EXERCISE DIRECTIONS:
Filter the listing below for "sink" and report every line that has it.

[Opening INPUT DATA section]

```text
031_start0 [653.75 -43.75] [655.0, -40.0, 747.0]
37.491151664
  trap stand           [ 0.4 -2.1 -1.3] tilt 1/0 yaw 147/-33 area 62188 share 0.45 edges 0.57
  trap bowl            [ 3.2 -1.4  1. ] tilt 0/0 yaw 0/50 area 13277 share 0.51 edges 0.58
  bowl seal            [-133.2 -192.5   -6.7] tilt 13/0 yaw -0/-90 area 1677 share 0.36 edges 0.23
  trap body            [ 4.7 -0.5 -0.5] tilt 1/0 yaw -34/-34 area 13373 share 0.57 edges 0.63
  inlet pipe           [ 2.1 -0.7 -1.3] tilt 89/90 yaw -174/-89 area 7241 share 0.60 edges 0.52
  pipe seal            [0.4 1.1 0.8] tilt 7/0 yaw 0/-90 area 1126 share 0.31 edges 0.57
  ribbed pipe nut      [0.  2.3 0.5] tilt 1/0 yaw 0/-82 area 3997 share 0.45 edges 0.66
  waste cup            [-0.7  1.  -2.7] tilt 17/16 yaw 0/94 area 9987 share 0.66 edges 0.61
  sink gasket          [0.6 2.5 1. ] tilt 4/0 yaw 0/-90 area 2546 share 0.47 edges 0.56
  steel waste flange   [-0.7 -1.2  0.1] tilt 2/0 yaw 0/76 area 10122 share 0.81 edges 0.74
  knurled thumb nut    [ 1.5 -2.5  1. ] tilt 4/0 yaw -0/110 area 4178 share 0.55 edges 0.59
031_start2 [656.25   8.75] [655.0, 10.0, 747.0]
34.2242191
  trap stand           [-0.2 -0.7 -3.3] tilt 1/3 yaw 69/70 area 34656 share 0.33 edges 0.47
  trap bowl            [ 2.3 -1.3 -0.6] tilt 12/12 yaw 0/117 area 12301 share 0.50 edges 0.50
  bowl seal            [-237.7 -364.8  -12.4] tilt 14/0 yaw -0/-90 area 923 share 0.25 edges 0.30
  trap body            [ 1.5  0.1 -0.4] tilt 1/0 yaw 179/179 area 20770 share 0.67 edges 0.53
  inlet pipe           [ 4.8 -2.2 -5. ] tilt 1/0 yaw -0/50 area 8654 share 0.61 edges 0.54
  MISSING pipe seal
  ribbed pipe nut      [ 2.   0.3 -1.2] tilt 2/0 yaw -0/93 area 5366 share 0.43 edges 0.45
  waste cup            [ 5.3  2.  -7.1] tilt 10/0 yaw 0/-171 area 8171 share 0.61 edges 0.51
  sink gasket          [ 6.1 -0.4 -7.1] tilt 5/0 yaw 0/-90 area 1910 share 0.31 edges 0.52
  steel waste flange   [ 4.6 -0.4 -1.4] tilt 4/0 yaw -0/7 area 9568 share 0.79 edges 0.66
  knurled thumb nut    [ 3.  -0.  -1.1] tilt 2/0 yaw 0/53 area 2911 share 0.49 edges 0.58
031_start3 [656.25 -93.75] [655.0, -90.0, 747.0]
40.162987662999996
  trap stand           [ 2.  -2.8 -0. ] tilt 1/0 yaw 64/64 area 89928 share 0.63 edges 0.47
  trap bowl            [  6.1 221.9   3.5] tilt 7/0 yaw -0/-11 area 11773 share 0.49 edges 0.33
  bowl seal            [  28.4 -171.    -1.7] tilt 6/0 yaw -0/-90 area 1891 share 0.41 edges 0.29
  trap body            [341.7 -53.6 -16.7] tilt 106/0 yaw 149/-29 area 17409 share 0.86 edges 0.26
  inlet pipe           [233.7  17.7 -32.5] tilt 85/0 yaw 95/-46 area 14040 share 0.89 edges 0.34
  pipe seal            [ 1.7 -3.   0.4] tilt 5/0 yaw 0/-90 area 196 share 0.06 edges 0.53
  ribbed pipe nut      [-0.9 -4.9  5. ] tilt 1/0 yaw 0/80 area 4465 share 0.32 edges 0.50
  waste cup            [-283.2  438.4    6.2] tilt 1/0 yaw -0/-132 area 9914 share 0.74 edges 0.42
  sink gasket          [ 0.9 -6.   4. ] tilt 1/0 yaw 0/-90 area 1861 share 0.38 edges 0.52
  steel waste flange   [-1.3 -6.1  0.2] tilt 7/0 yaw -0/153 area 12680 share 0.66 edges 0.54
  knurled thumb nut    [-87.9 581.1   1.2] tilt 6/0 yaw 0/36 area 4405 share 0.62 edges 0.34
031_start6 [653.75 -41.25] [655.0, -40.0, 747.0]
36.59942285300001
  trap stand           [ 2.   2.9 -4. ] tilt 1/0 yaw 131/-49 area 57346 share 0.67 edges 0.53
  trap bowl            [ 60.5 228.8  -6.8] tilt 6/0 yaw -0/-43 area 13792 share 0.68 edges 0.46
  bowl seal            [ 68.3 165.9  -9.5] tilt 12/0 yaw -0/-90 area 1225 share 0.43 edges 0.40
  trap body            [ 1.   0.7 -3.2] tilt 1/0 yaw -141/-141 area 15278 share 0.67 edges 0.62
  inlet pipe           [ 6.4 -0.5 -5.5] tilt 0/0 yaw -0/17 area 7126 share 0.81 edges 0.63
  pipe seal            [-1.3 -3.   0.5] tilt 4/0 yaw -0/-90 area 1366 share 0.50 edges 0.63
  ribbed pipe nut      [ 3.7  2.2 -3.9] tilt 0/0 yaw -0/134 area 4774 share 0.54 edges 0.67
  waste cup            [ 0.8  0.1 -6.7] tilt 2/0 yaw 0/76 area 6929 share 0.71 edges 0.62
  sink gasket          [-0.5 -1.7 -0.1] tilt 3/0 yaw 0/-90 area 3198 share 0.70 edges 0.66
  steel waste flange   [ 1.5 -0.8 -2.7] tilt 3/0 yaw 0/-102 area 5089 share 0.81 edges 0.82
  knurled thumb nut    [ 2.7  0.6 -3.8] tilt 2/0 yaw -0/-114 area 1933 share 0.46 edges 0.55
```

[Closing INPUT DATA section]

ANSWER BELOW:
  sink gasket          [0.6 2.5 1. ] tilt 4/0 yaw 0/-90 area 2546 share 0.47 edges 0.56
  sink gasket          [ 6.1 -0.4 -7.1] tilt 5/0 yaw 0/-90 area 1910 share 0.31 edges 0.52
  sink gasket          [ 0.9 -6.   4. ] tilt 1/0 yaw 0/-90 area 1861 share 0.38 edges 0.52
  sink gasket          [-0.5 -1.7 -0.1] tilt 3/0 yaw 0/-90 area 3198 share 0.70 edges 0.66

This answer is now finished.